当時は温泉保養地だったこの一帯には、自然が多く残されています。耳を澄ませば、木漏れ日の中を歩く黒いロングコートにもじゃもじゃ頭、「田園」のメロディを口ずさむあの人に逢えるかもしれません、、。
博物館は閑静な住宅街の一角に。ベートーヴェンは、難聴の症状を相談した医者からハイリゲンシュタットでの療養を勧められて、1802年の4月から10月にかけてこの地で過ごしています。
気持ちのよい中庭。展示は6つの部屋に分かれていて、時系列の流れでベートーヴェンの生涯を資料や直筆の楽譜(コピー)とともに、追体験することができます。
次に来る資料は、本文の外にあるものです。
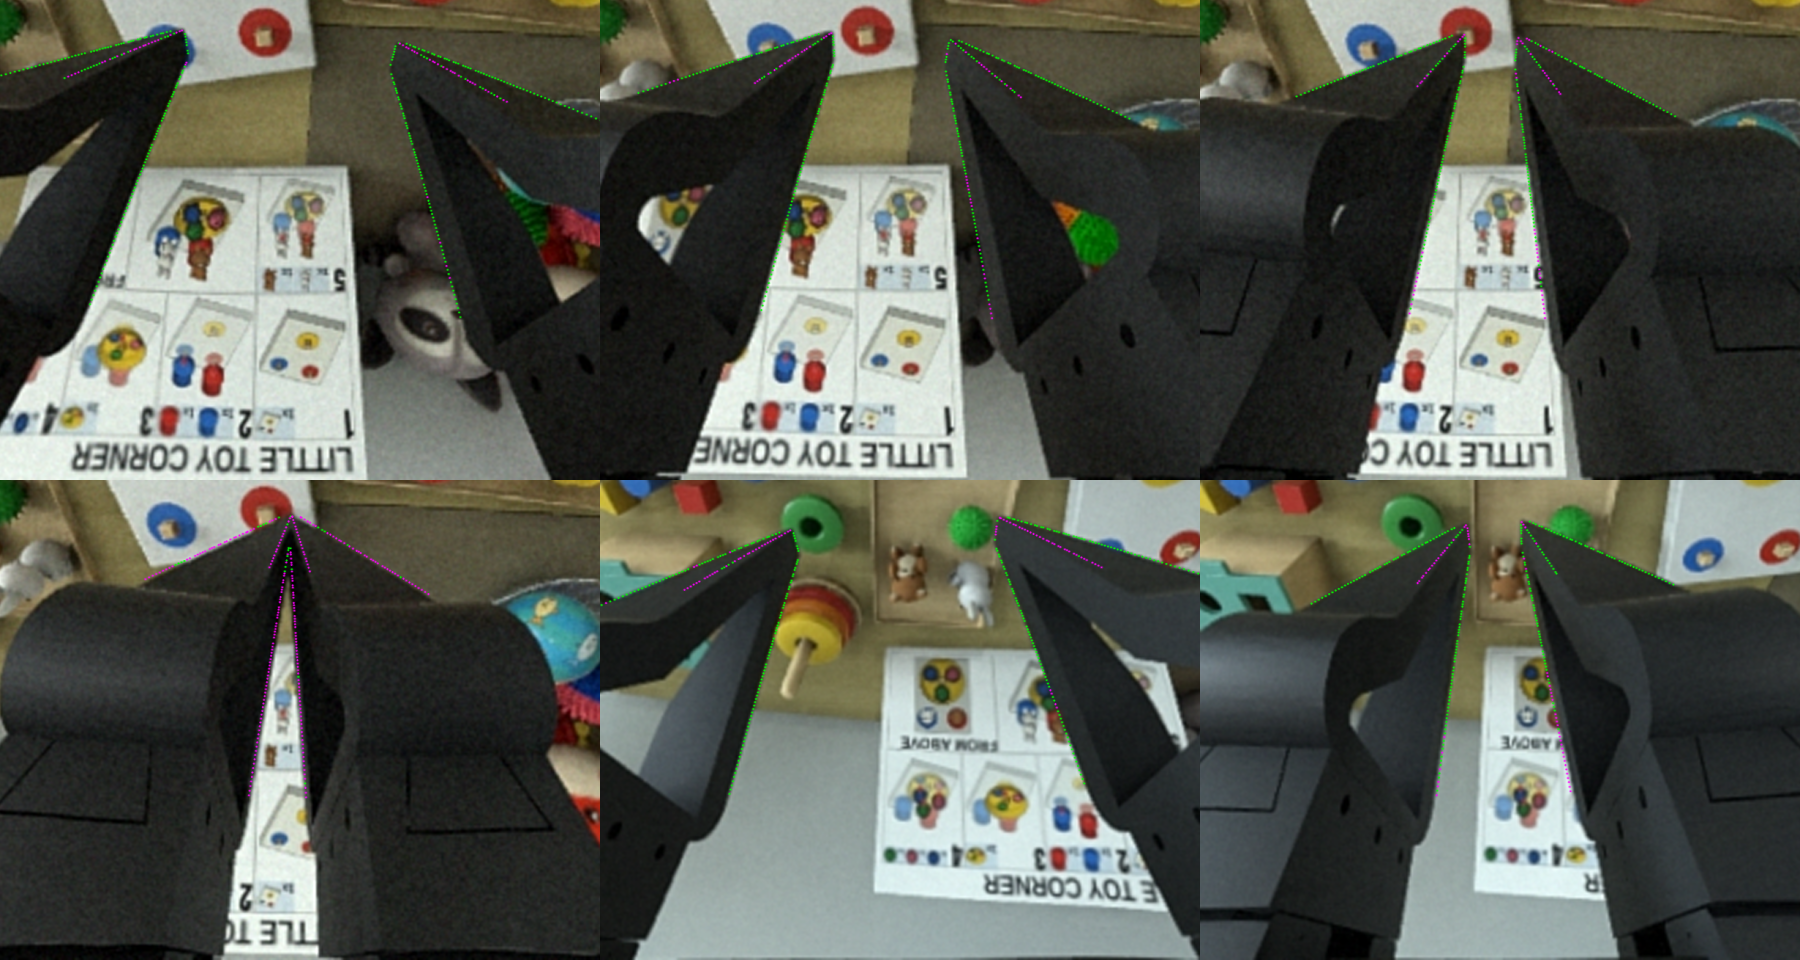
ベートーヴェンと同時代のピアノ。聴力の衰えをカバーするために、大きな補聴装置が蓋に取り付けられています。
当時この部屋にピアノがあったわけではありませんが、ベートーヴェンがこの場所に暮らしていた時も、窓からこうして冬の陽が床に差していたのかと思うと、もうワタシの胸は、いまにも月光ソナタ←日本語になってないから。
そして、こちらは本物のベートーヴェンの髪の毛。ガイドさんの説明によれば、当時のウィーンで非常に人気があったベートーヴェンは死後、髪の毛も含め身の回りのものすべて「これはベートーヴェンの〇〇」と売られていたらしく、ニセモノの毛髪まで出回っていたそうです。まさに聖遺物ですね。
ふたりの弟たちに宛てて書かれた、有名な「ハイリゲンシュタットの遺書」のコピー。もちろん、ベートーヴェンが一向に回復しない難聴の症状に絶望して書いた遺書(実際は「芸術のために踏みとどまった」と書かれている)があることは知っていましたが、その全文を読んだことはありませんでした。皆さんは何が書かれているか、ご存知ですか? 自分はこの連載を書くにあたって、実は初めて内容を知りました←ええーーっ、いまさら!?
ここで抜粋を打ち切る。